Kravchenko has spent decades improving the lives of disabled Ukrainians and their families. Dissatisfied with the state’s preference for caring for people with intellectual disabilities in institutions, Kravchenko founded the VGO Coalition, an alliance of 118 local NGOs with the aim of improving policies and support for the intellectually disabled. As leader the local NGO in her area, she successfully lobbied the local authorities in Kyiv to establish a day center for adults with intellectual disabilities. It provided a hub for their guardians—mostly mothers—to meet and share support.
Having that network was “life changing,” Kravchenko says. “We brought up a new generation, a different generation of people with intellectual disabilities with an absolutely different quality of life. They were able to be in the city, to communicate, to do meaningful activities. They had friends, sometimes they fell in love and some of them married.”
The center was forced to close when war broke out. Now, cut off from the group, Kravchenko has had to find different ways to communicate with other mothers. Some of them have a Viber group chat, where they urgently exchange messages and updates from around Ukraine. One day, Kravchenko received news that a woman and her son who had cerebral palsy were caught in an explosion. The son was badly wounded. His mother had to watch him die for two days, unable to reach help.
The situation is clearly taking its toll on Kravchenko, but she hasn’t stopped trying to help in whatever way she can. The VGO Coalition has so far received €20,000 ($22,000) in donations from Inclusion Europe, an international NGO supporting people with intellectual disabilities. Many of the mothers live in rural areas, and don’t have cell phones or bank cards. Yet, word has still spread through the network, and the coalition has distributed the cash through relatives and neighbors.
The VGO Coalition, like Fight For Right, is driven by the same community of people who it is trying to support. Katarzyna Bierzanowska, a Polish activist who is helping Fight For Right secure accessible accommodation for disabled refugees in Poland, worries that the burden to help others falls disproportionately on disabled volunteers. “We do not need exhausted heroes,” she says. “We need ready volunteers.”

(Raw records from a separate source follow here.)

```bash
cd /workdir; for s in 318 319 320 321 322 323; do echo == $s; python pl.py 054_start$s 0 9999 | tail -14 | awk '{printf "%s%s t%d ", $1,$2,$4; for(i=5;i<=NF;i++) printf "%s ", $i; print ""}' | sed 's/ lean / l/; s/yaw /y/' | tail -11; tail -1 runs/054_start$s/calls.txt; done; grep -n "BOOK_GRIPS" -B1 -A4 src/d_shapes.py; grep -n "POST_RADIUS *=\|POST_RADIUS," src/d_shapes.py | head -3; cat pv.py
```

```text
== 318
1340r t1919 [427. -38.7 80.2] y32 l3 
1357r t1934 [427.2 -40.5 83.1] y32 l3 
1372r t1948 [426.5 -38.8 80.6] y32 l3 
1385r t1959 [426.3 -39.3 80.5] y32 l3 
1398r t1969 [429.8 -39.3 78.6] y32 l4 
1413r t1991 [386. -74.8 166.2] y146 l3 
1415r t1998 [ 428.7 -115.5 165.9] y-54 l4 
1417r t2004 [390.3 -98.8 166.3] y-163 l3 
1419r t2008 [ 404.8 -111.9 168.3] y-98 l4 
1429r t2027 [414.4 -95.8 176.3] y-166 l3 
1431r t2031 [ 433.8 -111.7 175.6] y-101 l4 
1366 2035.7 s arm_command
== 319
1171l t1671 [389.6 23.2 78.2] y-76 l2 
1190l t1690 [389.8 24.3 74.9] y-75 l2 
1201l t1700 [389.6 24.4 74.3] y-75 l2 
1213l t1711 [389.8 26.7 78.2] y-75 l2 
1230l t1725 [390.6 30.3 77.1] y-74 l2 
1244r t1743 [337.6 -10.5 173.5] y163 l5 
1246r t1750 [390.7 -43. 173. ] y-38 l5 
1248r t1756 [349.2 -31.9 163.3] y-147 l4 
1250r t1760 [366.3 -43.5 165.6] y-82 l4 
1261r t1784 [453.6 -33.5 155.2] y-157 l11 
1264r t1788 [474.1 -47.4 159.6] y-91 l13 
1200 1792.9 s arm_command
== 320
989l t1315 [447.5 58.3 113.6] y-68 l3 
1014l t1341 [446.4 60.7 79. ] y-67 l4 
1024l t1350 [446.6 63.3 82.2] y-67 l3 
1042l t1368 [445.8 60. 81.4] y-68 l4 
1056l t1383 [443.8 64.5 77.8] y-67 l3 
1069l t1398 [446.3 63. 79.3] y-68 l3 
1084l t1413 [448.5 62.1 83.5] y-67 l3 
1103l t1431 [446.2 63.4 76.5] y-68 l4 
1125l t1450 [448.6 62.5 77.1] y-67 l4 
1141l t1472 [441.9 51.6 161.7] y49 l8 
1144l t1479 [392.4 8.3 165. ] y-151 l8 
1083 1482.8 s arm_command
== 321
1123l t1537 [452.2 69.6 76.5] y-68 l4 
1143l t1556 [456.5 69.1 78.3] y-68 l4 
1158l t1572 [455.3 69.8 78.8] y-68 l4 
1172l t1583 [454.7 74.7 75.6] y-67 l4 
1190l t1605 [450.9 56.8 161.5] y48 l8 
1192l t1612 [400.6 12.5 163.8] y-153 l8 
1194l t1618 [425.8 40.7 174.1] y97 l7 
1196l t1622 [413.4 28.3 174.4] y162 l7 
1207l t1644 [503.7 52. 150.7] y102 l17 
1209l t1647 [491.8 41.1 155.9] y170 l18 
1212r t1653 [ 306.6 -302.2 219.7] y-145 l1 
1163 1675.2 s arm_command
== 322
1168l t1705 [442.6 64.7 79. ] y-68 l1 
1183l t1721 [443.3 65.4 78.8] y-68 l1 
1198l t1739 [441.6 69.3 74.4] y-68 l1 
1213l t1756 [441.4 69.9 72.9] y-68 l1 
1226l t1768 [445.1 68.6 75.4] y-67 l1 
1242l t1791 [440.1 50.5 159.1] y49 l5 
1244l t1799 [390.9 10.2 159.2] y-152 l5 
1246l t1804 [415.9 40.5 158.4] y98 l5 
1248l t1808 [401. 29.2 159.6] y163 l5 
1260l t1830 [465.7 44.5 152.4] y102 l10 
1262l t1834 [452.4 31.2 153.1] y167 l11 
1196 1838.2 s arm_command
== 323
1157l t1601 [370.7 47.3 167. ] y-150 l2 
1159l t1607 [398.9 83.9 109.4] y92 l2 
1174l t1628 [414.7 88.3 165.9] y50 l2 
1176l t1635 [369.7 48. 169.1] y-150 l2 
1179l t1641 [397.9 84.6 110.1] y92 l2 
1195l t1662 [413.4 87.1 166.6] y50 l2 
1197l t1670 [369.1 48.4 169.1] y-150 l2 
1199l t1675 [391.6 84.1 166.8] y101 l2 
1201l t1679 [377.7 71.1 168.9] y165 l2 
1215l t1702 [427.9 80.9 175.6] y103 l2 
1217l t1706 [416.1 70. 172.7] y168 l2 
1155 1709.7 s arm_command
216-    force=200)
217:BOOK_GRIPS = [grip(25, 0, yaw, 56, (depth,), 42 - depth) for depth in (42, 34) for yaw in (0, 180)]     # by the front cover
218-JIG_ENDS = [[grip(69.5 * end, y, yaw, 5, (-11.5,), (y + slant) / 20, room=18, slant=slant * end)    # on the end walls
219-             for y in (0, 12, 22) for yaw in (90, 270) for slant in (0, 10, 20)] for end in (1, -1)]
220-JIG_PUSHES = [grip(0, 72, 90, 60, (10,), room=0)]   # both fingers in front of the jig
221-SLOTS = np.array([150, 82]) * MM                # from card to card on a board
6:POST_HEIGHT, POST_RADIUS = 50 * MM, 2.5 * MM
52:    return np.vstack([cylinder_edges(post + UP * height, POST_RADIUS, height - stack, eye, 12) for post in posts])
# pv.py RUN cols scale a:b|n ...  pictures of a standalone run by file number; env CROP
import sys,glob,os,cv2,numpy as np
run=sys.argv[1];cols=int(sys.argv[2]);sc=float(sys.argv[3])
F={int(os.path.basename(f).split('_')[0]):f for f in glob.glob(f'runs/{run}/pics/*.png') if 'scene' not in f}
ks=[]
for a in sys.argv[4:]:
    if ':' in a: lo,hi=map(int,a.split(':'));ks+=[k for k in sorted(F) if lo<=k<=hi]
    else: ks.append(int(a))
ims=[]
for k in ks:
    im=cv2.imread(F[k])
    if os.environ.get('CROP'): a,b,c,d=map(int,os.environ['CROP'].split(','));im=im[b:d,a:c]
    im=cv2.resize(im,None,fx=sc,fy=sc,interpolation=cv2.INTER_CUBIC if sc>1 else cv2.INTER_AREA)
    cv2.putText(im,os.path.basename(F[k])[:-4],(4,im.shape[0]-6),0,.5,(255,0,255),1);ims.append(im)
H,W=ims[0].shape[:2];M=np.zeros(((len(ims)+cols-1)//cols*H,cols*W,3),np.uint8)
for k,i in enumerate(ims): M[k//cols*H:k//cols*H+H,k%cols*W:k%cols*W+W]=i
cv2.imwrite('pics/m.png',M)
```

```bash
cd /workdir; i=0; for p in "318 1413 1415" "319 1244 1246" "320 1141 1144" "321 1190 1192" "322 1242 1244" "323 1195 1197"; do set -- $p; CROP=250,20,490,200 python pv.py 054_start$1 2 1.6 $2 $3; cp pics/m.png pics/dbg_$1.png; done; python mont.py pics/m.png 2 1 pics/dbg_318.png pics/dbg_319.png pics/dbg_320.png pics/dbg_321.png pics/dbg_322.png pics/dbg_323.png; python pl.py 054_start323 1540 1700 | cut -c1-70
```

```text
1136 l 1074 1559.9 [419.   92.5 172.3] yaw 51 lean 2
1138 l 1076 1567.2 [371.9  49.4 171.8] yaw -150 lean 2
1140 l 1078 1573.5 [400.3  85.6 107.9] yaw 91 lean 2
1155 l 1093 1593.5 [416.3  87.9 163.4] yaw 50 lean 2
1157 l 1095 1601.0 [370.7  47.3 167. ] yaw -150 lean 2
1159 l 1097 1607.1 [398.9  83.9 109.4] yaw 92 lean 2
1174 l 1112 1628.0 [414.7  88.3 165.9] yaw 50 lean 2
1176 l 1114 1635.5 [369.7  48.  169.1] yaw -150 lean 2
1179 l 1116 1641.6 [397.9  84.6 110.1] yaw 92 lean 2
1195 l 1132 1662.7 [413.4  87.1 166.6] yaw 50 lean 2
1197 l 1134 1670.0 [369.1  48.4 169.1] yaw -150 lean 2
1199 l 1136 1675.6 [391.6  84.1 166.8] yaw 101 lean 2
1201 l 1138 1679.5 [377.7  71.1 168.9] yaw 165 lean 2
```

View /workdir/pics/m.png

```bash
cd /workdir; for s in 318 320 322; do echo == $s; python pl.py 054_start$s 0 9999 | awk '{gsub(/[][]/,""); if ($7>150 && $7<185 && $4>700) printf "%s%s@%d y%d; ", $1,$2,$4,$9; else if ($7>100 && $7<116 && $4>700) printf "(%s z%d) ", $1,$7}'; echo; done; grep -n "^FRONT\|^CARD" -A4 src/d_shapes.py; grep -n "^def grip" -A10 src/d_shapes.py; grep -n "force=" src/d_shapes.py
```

Despite having medical and psychological needs themselves, many disabled volunteers feel they can do the work better than anyone else. “We know how to talk to people, how to make them more confident because we have the same experience,” Sachuk says. Herasymova agrees that the ability to relate to others is vital. “When I say I use a wheelchair and I was evacuated, they think ‘okay if you can, maybe I can do this too.’”
While their colleagues and other disabled people remain in Ukraine, the disabled evacuees will continue to help from afar. They still struggle to process the reality of the situation.
“We continue to live there. Physically we’re here, but our thoughts and minds are in Ukraine,” Sachuk says. Although she managed to escape with her son, her husband and parents are still living in a war zone.
“Of course, I feel safe,” Nikulin says from Frankfurt. “But happy? I don’t know. Because many people with disabilities are still in Ukraine. I can’t believe that war is in my country in the 21st century. I still can’t imagine it.”
With no idea of if or when they will ever be able to return, Sachuk and Herasymova are finding comfort within their disability network abroad, which is stronger now than it ever has been before. “I have worked in this area for many years,” Sachuk says, “but I have never seen such unity and solidarity among the disabled community.”